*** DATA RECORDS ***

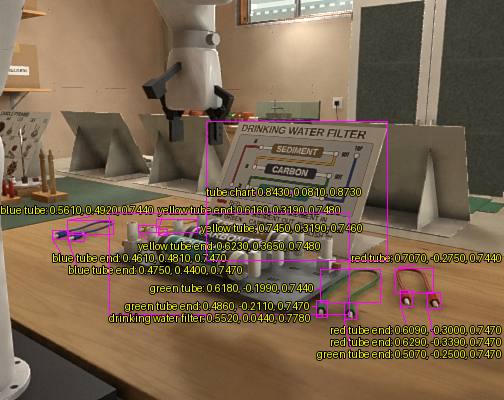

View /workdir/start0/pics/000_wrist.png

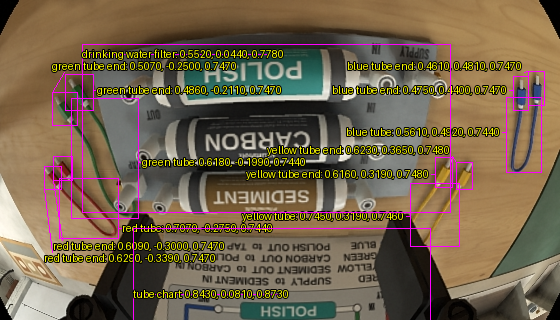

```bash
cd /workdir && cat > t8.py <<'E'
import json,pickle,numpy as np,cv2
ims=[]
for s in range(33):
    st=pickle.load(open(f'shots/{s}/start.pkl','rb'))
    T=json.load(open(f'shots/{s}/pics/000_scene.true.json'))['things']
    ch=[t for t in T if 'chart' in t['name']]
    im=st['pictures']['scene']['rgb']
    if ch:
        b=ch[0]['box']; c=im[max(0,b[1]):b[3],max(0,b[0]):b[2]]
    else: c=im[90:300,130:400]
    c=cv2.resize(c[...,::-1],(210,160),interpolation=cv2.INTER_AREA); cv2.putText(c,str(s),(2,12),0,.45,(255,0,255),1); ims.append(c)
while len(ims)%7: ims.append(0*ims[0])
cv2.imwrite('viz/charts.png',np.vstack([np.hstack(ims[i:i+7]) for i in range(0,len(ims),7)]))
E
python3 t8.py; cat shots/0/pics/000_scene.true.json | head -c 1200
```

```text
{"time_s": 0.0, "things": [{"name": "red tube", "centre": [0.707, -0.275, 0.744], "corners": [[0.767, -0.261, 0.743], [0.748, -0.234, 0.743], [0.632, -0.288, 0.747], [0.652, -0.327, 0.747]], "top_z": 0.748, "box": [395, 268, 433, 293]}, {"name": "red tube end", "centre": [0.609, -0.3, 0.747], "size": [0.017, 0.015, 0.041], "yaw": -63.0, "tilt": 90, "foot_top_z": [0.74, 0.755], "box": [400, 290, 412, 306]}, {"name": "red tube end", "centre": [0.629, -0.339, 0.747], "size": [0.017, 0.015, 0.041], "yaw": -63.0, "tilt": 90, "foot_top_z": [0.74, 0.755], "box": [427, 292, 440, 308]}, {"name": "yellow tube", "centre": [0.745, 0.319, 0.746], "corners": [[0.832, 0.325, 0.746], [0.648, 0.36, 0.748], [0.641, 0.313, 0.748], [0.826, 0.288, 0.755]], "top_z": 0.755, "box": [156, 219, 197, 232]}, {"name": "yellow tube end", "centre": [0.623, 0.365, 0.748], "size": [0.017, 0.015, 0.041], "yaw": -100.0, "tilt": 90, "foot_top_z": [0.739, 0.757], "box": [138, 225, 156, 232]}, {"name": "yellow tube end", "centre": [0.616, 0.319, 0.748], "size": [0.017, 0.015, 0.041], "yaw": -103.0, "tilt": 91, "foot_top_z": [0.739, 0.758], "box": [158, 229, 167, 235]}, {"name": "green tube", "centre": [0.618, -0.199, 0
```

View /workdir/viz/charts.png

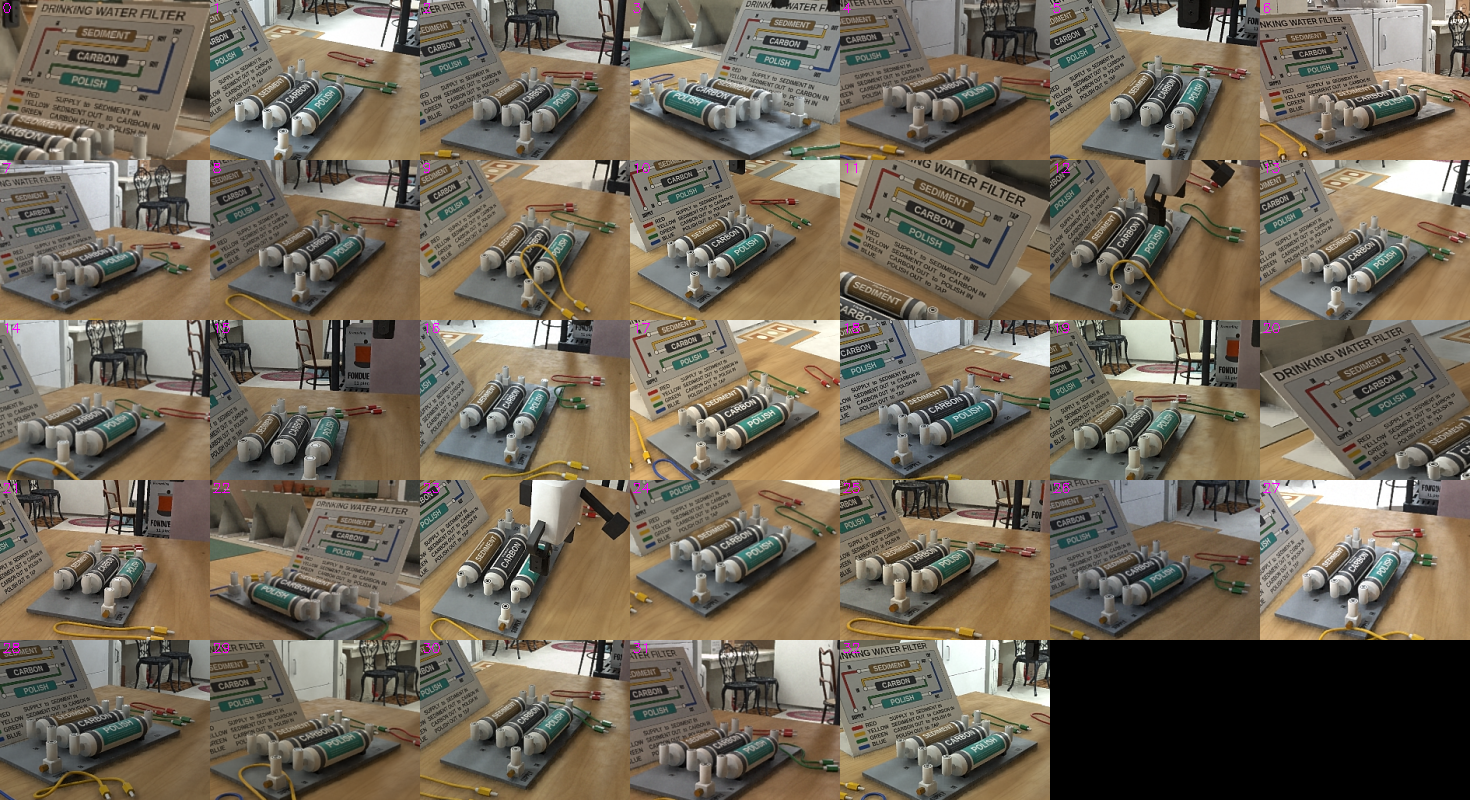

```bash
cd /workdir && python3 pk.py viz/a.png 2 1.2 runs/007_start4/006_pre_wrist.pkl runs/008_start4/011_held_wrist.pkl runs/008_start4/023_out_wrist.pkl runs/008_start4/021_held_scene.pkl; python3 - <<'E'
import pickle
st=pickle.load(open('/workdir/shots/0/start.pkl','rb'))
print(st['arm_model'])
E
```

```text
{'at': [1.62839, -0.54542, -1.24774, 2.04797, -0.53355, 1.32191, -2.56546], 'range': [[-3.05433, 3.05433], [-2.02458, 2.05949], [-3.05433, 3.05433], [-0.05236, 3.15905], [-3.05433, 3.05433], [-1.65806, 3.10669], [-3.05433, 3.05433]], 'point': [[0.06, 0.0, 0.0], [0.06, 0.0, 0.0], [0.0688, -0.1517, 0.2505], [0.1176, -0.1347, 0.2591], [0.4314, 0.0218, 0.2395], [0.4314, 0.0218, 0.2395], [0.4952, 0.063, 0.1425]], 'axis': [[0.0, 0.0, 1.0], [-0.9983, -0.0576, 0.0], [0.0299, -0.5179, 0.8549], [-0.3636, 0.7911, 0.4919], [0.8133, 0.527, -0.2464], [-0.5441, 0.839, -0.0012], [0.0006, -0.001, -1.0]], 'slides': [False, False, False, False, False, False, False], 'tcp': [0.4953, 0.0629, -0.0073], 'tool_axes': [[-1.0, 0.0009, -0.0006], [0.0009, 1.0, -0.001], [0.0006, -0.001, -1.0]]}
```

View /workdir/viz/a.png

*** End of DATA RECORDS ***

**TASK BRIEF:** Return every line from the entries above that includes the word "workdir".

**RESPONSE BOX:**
View /workdir/start0/pics/000_wrist.png
cd /workdir && cat > t8.py <<'E'
View /workdir/viz/charts.png
cd /workdir && python3 pk.py viz/a.png 2 1.2 runs/007_start4/006_pre_wrist.pkl runs/008_start4/011_held_wrist.pkl runs/008_start4/023_out_wrist.pkl runs/008_start4/021_held_scene.pkl; python3 - <<'E'
st=pickle.load(open('/workdir/shots/0/start.pkl','rb'))
View /workdir/viz/a.png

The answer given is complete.